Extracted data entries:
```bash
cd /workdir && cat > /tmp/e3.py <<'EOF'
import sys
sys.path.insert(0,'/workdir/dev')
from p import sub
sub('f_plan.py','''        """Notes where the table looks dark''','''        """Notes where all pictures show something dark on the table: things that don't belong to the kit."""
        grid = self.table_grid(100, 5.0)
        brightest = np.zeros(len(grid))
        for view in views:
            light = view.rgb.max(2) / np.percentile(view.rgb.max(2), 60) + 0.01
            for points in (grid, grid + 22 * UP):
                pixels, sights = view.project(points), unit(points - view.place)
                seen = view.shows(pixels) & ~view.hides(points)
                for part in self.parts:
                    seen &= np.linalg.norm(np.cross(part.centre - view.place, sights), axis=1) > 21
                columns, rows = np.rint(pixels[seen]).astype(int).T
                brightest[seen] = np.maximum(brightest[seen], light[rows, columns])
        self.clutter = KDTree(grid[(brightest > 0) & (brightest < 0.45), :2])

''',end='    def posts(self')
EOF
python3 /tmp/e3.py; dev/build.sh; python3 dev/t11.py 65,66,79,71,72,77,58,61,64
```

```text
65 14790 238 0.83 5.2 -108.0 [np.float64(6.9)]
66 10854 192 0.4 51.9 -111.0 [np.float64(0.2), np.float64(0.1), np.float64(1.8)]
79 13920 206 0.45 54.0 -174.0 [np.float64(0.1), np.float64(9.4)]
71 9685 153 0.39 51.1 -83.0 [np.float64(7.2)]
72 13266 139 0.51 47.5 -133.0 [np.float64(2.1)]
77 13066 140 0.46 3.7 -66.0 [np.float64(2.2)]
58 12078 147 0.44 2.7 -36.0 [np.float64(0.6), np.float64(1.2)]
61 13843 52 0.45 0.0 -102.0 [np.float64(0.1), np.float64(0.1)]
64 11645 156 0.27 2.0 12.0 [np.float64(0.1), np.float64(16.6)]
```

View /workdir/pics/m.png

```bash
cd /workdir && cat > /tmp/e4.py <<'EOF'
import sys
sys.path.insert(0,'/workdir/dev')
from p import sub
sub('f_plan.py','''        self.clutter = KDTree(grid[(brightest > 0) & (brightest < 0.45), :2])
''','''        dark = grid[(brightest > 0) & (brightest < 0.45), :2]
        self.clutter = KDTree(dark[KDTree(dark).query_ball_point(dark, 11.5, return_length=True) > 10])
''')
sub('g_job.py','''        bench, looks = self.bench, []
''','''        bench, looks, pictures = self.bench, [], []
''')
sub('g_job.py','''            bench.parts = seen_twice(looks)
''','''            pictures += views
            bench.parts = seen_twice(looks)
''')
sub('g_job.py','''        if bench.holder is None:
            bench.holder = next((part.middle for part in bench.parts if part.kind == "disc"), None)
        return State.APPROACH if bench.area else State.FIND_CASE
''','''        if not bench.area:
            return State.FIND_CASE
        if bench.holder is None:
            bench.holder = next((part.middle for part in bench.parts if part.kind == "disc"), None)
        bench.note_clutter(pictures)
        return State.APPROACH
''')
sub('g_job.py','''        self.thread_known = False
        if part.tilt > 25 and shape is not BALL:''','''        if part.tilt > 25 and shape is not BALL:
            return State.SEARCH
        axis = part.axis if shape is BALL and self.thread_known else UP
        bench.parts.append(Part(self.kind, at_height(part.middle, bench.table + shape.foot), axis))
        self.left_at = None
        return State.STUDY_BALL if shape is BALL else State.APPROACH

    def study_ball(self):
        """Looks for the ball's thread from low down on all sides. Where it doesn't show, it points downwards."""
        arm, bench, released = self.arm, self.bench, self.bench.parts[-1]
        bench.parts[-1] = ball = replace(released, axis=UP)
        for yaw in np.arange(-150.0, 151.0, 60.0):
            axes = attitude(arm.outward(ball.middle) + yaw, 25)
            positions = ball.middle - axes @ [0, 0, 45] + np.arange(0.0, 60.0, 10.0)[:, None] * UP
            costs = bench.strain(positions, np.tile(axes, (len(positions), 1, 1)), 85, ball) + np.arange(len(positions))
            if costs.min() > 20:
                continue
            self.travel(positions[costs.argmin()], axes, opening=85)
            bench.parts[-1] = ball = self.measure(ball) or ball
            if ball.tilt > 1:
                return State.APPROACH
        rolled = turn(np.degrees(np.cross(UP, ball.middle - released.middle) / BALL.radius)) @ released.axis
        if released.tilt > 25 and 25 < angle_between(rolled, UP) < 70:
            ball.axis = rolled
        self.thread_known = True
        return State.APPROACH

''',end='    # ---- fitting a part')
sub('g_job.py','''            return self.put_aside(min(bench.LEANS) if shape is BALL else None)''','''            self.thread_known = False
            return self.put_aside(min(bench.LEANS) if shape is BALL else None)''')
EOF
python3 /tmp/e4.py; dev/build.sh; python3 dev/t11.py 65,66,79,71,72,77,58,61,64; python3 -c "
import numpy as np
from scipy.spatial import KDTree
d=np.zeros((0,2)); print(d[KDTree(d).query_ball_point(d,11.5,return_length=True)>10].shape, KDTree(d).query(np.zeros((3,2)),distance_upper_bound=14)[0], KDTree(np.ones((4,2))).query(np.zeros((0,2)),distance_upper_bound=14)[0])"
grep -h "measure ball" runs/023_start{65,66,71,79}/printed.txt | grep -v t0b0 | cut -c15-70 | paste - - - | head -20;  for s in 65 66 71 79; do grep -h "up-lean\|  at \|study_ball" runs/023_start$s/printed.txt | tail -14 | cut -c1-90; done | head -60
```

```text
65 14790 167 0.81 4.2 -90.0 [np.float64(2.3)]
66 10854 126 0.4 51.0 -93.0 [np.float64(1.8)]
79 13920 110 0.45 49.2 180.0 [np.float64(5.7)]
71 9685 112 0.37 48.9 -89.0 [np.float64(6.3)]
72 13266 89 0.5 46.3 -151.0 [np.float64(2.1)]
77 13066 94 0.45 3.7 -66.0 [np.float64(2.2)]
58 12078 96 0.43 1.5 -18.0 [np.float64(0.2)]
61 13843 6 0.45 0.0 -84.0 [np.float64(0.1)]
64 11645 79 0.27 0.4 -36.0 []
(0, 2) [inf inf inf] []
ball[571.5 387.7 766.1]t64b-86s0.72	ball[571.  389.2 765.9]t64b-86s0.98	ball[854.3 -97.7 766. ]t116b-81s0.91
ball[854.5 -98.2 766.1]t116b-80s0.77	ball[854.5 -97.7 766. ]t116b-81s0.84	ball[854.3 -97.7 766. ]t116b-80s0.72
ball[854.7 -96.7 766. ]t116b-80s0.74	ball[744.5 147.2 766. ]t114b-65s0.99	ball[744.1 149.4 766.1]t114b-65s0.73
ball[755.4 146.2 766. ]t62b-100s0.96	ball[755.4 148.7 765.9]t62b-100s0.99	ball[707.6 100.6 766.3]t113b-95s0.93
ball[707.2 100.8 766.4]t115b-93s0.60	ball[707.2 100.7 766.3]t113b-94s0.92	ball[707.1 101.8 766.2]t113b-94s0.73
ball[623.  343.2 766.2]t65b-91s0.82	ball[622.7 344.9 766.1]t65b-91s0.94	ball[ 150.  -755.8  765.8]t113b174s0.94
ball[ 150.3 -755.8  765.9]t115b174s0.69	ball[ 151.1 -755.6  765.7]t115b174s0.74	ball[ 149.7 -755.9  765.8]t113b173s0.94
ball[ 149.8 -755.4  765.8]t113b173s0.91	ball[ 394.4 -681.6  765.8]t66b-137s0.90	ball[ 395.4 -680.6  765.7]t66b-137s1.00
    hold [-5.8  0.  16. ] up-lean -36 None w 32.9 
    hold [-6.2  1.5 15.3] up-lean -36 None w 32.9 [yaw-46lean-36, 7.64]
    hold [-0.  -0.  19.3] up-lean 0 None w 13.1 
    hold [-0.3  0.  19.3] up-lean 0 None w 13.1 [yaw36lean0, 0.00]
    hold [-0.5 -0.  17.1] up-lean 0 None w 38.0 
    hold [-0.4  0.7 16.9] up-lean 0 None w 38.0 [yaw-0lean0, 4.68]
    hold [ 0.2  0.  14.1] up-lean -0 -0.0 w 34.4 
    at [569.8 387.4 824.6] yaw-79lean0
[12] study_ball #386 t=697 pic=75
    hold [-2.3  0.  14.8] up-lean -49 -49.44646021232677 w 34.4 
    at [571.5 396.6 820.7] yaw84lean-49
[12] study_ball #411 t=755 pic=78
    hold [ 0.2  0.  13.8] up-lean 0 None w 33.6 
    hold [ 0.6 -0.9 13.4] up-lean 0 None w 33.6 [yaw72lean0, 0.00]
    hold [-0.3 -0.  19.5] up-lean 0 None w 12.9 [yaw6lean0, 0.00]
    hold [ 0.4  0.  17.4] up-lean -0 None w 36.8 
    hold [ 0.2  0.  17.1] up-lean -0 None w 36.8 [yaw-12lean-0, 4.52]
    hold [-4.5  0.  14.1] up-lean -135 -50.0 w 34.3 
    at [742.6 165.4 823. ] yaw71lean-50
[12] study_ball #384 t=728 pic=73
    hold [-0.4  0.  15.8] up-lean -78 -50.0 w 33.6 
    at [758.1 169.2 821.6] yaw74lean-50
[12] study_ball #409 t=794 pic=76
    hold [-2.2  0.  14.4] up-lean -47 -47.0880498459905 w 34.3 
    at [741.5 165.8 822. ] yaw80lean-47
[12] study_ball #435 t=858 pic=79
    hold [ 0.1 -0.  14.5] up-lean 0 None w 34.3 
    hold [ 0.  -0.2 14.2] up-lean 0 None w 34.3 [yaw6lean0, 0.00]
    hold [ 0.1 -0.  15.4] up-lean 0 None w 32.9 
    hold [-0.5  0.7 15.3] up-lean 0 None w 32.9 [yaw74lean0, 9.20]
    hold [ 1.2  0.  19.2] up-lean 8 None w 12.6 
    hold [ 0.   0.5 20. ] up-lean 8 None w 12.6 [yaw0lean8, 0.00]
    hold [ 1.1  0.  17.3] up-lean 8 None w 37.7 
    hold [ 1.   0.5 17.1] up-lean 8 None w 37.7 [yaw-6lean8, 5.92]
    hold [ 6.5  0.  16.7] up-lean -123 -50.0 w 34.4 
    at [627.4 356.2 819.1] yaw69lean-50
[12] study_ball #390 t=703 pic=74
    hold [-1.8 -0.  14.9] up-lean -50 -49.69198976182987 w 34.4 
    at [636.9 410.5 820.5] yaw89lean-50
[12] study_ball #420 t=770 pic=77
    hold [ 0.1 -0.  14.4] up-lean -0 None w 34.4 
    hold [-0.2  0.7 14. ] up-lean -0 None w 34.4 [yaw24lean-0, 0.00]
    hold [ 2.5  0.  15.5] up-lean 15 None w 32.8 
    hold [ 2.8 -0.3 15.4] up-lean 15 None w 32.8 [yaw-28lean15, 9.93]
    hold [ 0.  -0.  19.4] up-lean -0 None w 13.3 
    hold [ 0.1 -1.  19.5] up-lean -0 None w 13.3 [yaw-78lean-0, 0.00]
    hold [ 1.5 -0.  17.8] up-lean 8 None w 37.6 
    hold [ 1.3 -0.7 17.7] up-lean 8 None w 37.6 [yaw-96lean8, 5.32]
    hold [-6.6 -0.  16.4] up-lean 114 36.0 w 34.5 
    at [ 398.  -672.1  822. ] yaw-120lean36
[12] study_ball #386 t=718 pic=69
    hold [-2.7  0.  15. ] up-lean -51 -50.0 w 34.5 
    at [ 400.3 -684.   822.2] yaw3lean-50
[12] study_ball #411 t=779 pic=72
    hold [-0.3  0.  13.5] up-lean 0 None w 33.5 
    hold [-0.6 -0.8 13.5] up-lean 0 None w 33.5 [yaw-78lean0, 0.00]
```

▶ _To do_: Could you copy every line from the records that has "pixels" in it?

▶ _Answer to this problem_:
                pixels, sights = view.project(points), unit(points - view.place)
                seen = view.shows(pixels) & ~view.hides(points)
                columns, rows = np.rint(pixels[seen]).astype(int).T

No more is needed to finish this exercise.